Драг вылакал миску за считаные секунды. Просто за раз слизнул содержимое большим шершавым языком. А потом тоскливо посмотрел на меня, словно спрашивая, нет ли добавки.
– Прости, мой хороший. Больше нет. – Я виновато пожала плечами. А потом не выдержала и потрепала Драга за ухом.
Раньше зверь не позволял подобного. По крайней мере мне. Но сегодня он даже не думал воспротивиться и вообще вел себя на удивление смирно и покладисто. Словно тоже переживал. Словно чувствовал, что его хозяину сейчас плохо.
Я уткнулась носом в теплую шерсть. Подышала, собираясь с духом. А потом неспешно побрела к корпусу целителей.
И хоть идти я старалась как можно медленнее, но широкие двери возникли передо мной слишком уж неожиданно. Я застыла на месте, не решаясь сделать больше ни шага. Смотрела на узкие высокие окна, гадая, за которым из них находится лазарет.
Я так и не придумала, что скажу ему. Я не знала, что сказать. Что мне жаль? Что это я во всем виновата? Что мне не стоило принимать участие в эксперименте? Что я испугалась до ужаса и не смогла вспомнить ни единого заклинания? Что не смогла защитить себя? Не смогла уберечь его…
Все повторялось. Опять и опять. Я влипала в неприятности, а Скай вытаскивал меня из них. Но если прежде он выходил сухим из воды, то в этот раз нам не повезло. Ему не повезло. И я не знала, как смотреть ему в глаза после случившегося. Точнее, как не смотреть в них.

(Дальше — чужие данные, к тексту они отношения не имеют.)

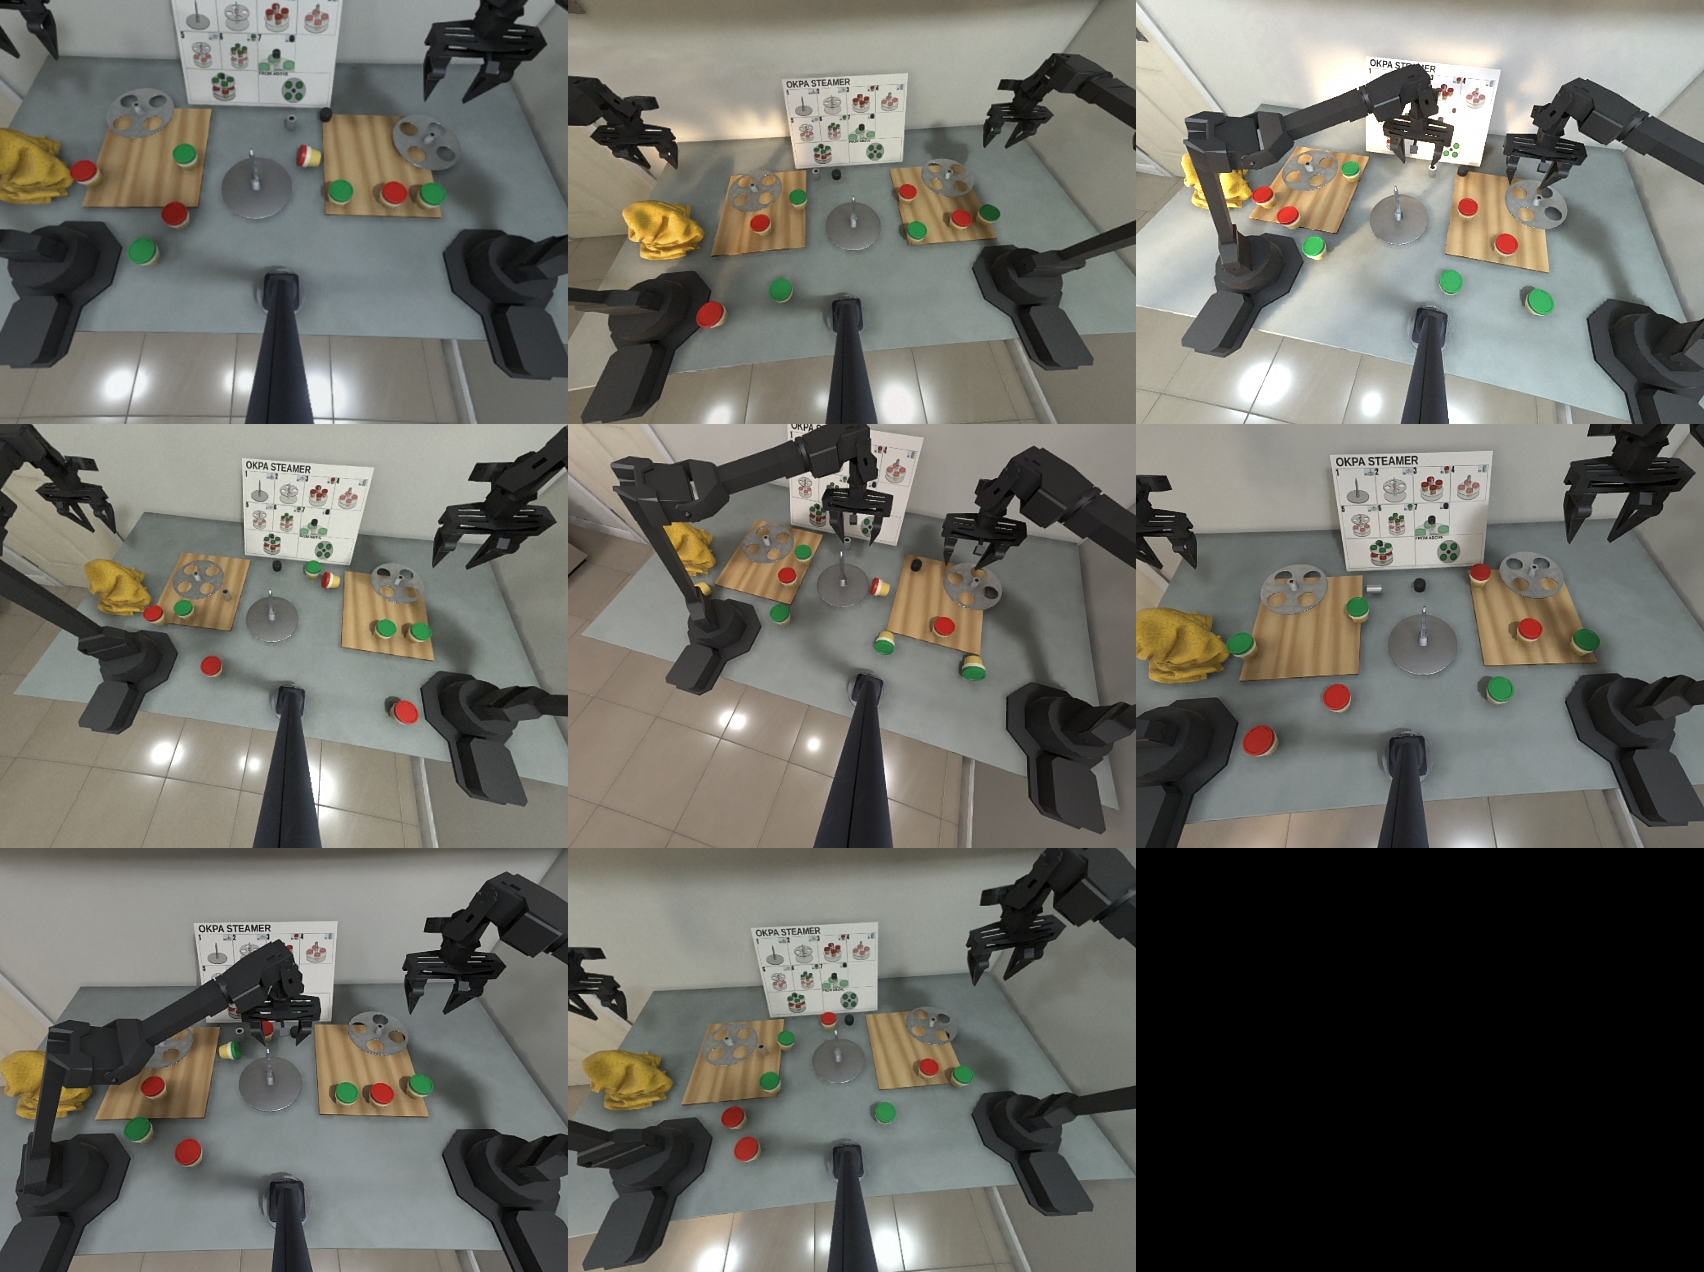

Я отступила назад, понимая, что не смогу войти в эти двери. Понимая, что Скай не заслуживает жалости. Он будет презирать меня за жалость. А ничего, кроме глубокого душераздирающего сожаления, я сейчас не испытывала. Еще шаг назад. Еще больше пропасть между нами. Я всхлипнула, чувствуя новый приступ истерики. А потом круто развернулась и побежала прочь.
В итоге всю ночь я промучилась. Угрызения совести не давали уснуть. И наутро я подорвалась с первыми лучами солнца и, глянув на свое заплаканное отражение в зеркале, стала собираться. Несколько раз приложила смоченное в ледяной воде полотенце к глазам, стараясь хоть немного убрать отек с век.
Что скажет Скай, когда увидит мое опухшее от слез лицо?
А потом я вспомнила, что Скай не может видеть, и чуть снова не разрыдалась. Но на этот раз сразу взяла себя в руки.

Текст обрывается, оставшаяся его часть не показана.